Apollo 11 Anniversary
I would be guilty of a crime if I didn’t mark the anniversary, the 47th this year, of the Apollo landing on the moon today, the 20th of July. I am happy to say I remember watching a fuzzy television image in black and white and at the bottom some words, one of which was moon. I didn’t know the significance of this event in history for a couple more decades. I remember my kindergarten teacher discussing the summer spectacle but it didn’t stir my curiosity as much as watching water boil in a glass pot on a hot plate.
Humans have a hard time understanding big things. Not just large, like the galaxy, which is more than 100,000 light years across, or a googolplex of anything (1 plus 100 zeros), but even immediate large, like the length of time life has existed on Earth (about 3.5 billion years). Time and distance, as any algebra student will tell you, can be really hard to fathom.
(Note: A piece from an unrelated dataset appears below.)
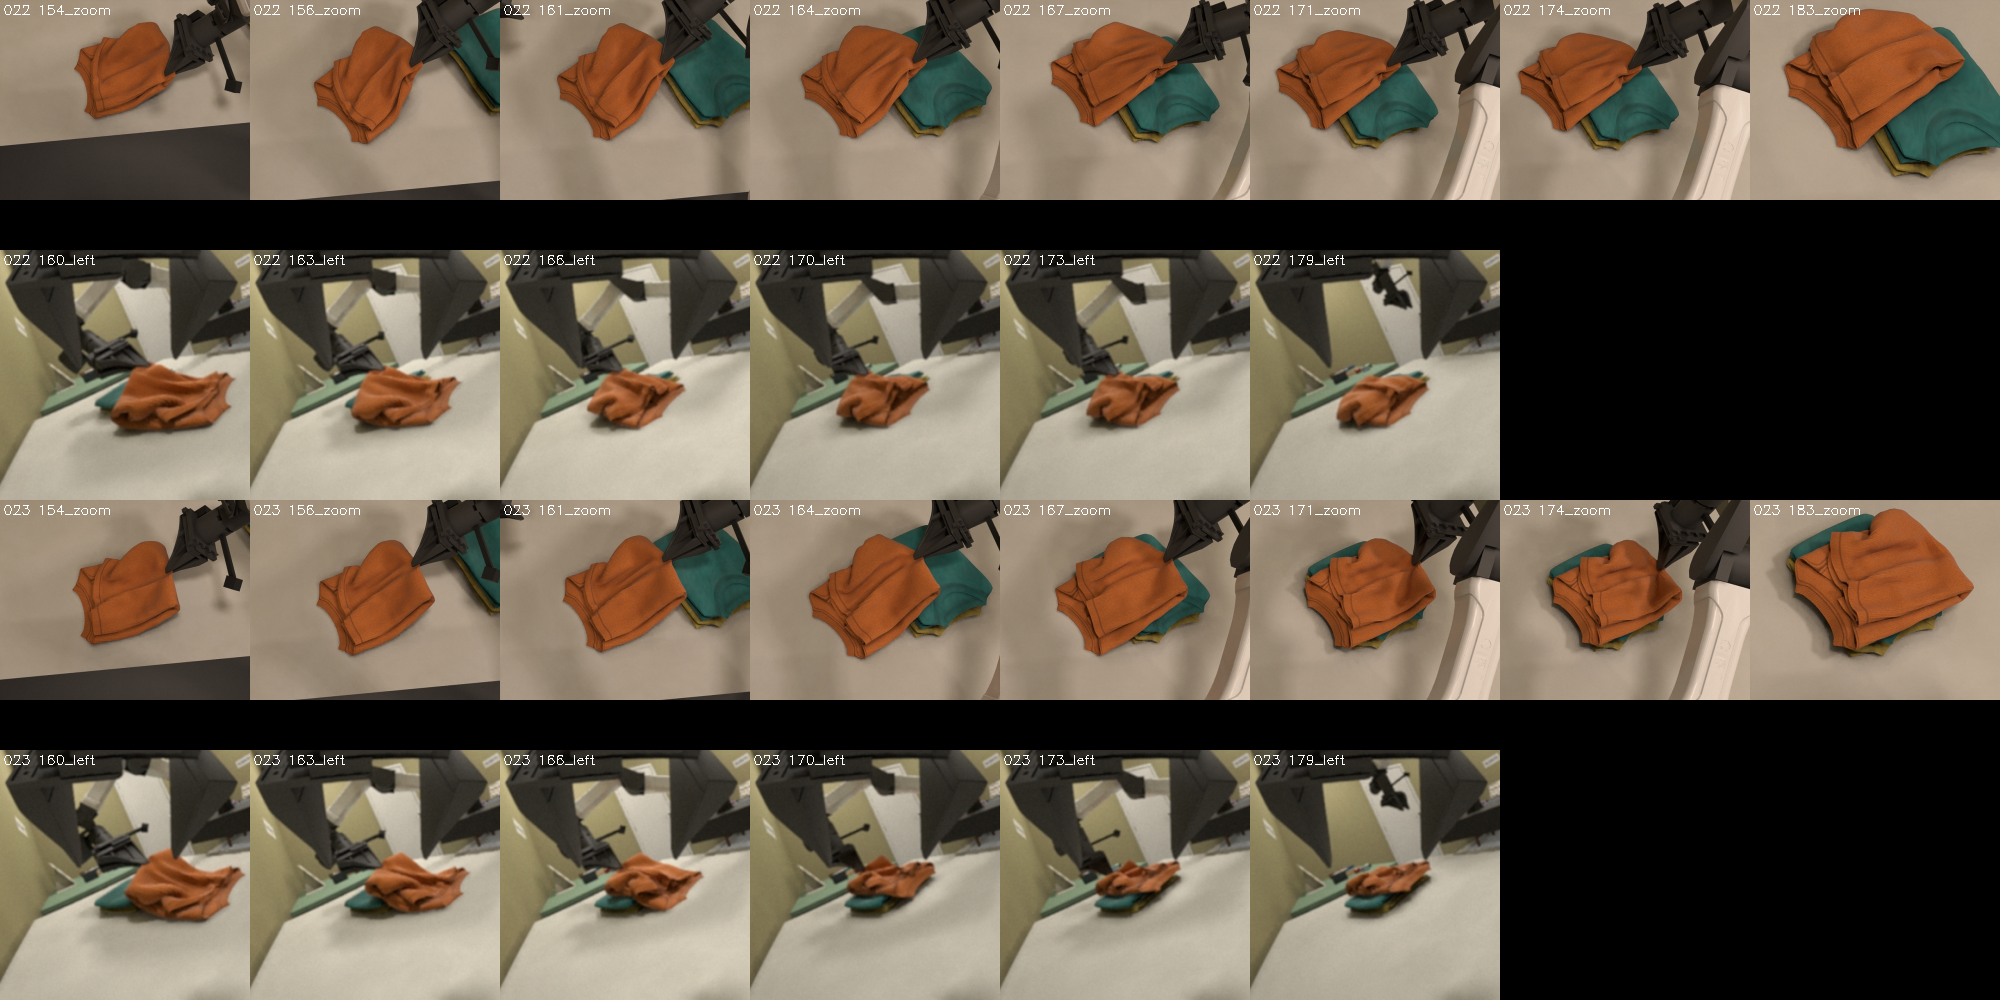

Human achievement is an entirely different ‘big’ thing. And it is rarely, if ever, accomplished by one person in a single moment. Landing humans on the moon, and returning them to Earth, was a gargantuan feat that took thousands of humans centuries to accomplish (consider for arguments sake we start with DaVinci). It may have been the most comprehensive collection of effort to advance the human condition ever. Only war has ever used more people at one time for a single goal, and I’d like to think those events don’t serve to advance our civilizations but instead are more like plugging a hole in a dam to keep the worst from happening.
To don a protective garment, climb into a small metal cone and sit atop a rocket to escape gravity, to stay in a a few hundred cubic feet for days and land on another celestial body, get out, walk around, take pictures like a tourist, get back into the foil covered structure and then come back, having to splash down in the ocean without burning up like a meteor is extraordinary!
And a phrase was born: If we can go to the moon, we should be able to {fill in the blank}. No one says “if we can invent movable type, we should be able to {fill in the blank}”, or “If we can harness atomic power, we should be able to {fill in the blank}. There are thousands of milestones in human history, all of which advanced humanity in its own way (the wheel, the guillotine, penicillin) but still will support that as a species, nothing compares to what happened on July 20, 1969 AD, 19:56 Pacific Time, precisely because it didn’t happen on Earth.
And if we can go to the moon, only the limits of our imagination hold us back.